Fig. 4. Comparison of GeCKO and shRNA screens and validation of neurofibromin 2 (NF2).

(A RIGER p values for the top 100 hits from GeCKO and shRNA (19) screens for genes whose loss results in PLX resistance. Analysis using the Redudant siRNA Activity (RSA) algorithm shows a similar trend (fig. S9). (B) For the top 10 RIGER hits, the percent of unique sgRNAs (top) or shRNAs (bottom) targeting each gene that are in top 5% of all enriched sgRNAs or shRNAs. (C) Deep sequencing analysis of lentiCRISPR-mediated indel at the NF2 locus. (D) A375 cells transduced with NF2-targeting lentiCRISPR and shRNA vectors both show a decrease in NF2 protein levels. (E) Dose response curves for A375 cells transduced with individual NF2-targeting lentiCRISPR or shRNA vectors. Controls were EGFP-targeting lentiCRISPR or null hairpin shRNA vectors. Cells transduced with NF2-targeting lentiCRISPRs show a significant increase (F_1,8 = 30.3, p < 0.001, n = 4 replicates) in the half maximal effective concentration (EC₅₀) whereas cells transduced with NF2-targeting shRNA vectors do not (F_1,8 = 0.47, p = 0.51, n = 4 replicates).

We validated top ranking genes from the GeCKO screen individually using 3-5 sgRNAs (Fig. 4, C to E, and figs. S10 and S11). For NF2, we found that 4/5 sgRNAs resulted in >98% allele modification 7 days post-transduction, and all 5 sgRNAs showed >99% allele modification 14 days post-transduction (Fig. 4C). We compared sgRNA and shRNA-mediated protein depletion and PLX resistance using Western blot (Fig. 4D) and cell growth assays (Fig. 4E). Interestingly, while all five sgRNAs conferred resistance to PLX, only the best shRNA achieved sufficient knockdown to increase PLX resistance (Fig. 4E), suggesting that even low levels of NF2 are sufficient to retain sensitivity to PLX. Additionally, sgRNAs targeting NF1, MED12, CUL3, TADA1, and TADA2B led to a decrease in protein expression and increased resistance to PLX (figs. S10 and S11). Deep sequencing confirmed a high rate of mutagenesis at targeted loci (figs. S12 and S13), with a small subset of off-target sites exhibiting indels (figs. S14 to S16), which may be alleviated using an offset nicking approach (22, 23) that was recently shown to reduce off-target modifications (22).
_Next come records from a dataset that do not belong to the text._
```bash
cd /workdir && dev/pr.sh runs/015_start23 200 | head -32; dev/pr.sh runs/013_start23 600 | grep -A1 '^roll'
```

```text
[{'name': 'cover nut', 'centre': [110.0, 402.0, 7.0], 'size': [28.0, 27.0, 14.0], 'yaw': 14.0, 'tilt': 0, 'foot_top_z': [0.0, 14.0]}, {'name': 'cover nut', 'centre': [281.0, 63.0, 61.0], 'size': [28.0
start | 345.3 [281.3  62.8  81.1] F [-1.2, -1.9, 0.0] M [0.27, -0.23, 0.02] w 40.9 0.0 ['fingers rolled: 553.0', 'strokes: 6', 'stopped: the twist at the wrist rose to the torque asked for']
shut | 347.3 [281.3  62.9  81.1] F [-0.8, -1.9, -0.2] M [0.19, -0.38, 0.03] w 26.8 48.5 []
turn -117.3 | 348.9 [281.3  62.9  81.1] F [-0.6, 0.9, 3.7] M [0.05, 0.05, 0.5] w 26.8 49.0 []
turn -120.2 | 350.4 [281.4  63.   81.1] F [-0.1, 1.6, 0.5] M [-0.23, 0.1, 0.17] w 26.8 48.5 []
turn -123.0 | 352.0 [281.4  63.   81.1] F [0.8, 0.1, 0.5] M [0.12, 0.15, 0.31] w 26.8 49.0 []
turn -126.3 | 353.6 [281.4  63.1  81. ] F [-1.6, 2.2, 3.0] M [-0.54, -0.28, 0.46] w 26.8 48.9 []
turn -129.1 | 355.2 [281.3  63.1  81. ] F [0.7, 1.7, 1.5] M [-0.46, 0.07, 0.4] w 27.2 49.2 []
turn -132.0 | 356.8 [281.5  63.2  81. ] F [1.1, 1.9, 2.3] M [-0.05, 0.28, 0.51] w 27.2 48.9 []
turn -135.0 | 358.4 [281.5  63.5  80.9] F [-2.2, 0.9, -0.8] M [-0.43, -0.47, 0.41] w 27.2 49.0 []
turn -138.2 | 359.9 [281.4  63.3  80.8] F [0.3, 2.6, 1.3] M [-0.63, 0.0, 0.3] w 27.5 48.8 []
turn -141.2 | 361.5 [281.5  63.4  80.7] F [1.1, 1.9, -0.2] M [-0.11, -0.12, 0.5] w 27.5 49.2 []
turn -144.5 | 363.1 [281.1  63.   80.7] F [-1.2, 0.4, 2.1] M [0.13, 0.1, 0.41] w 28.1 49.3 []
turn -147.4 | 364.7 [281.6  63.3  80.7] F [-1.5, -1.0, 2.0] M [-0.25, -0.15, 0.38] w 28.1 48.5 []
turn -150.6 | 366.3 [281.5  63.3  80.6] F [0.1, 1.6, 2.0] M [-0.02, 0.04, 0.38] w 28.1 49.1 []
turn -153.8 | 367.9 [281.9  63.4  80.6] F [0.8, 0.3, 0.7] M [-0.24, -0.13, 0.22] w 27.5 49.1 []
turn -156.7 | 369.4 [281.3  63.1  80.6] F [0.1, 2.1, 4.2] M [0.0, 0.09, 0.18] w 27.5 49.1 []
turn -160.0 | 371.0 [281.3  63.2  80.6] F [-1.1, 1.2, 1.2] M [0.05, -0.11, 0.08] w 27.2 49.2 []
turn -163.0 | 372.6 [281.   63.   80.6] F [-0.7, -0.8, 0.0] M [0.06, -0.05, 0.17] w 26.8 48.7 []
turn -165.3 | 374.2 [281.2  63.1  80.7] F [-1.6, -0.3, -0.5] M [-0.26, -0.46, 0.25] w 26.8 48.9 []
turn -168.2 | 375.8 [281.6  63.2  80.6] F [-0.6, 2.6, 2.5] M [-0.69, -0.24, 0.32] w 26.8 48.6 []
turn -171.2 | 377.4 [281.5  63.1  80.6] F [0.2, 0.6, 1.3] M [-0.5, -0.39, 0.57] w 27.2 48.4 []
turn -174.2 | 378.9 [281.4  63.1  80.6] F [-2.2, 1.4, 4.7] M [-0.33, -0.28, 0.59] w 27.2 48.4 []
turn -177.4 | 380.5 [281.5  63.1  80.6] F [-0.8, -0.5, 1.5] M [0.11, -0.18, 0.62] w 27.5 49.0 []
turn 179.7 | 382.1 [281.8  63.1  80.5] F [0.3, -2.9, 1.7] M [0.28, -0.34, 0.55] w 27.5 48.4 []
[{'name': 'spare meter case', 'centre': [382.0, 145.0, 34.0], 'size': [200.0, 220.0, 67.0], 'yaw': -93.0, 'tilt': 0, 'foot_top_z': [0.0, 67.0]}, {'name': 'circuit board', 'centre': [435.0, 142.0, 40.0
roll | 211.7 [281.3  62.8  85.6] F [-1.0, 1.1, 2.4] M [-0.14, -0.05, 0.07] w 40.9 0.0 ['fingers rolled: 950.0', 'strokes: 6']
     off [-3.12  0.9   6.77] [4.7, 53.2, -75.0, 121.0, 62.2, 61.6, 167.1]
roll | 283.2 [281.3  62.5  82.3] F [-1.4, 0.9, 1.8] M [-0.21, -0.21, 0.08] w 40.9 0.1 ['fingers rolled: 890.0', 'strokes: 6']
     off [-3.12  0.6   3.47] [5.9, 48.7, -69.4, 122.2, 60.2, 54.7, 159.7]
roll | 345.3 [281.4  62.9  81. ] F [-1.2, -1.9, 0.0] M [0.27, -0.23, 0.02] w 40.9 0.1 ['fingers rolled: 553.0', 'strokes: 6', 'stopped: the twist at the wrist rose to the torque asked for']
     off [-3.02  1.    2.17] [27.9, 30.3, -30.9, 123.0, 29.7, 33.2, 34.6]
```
GeCKO screening provides a mechanistically distinct method to RNAi for systematic perturbation of gene function. Whereas RNAi reduces protein expression by targeting RNA, GeCKO introduces loss-of-function mutations into genomic DNA. While some indel mutations are expected to maintain the reading frame, homozygous knockout yields high screening sensitivity, which is especially important in cases where incomplete knockdown retains gene function. In addition, RNAi is limited to transcripts, whereas Cas9:sgRNAs can target elements across the entire genome, including promoters, enhancers, introns, and inter-genic regions. Furthermore, catalytically inactive mutants of Cas9 can be tethered to different functional domains (23–27) to broaden the repertoire of perturbation modalities, including genome-scale gain-of-function screening using Cas9-activators and epigenetic modifiers. In the GeCKO screens presented here, the efficiency of complete knockout, the consistency of distinct sgRNAs, and the validation rate for top screen hits demonstrate the potential of Cas9:sgRNA-based technology to transform functional genomics.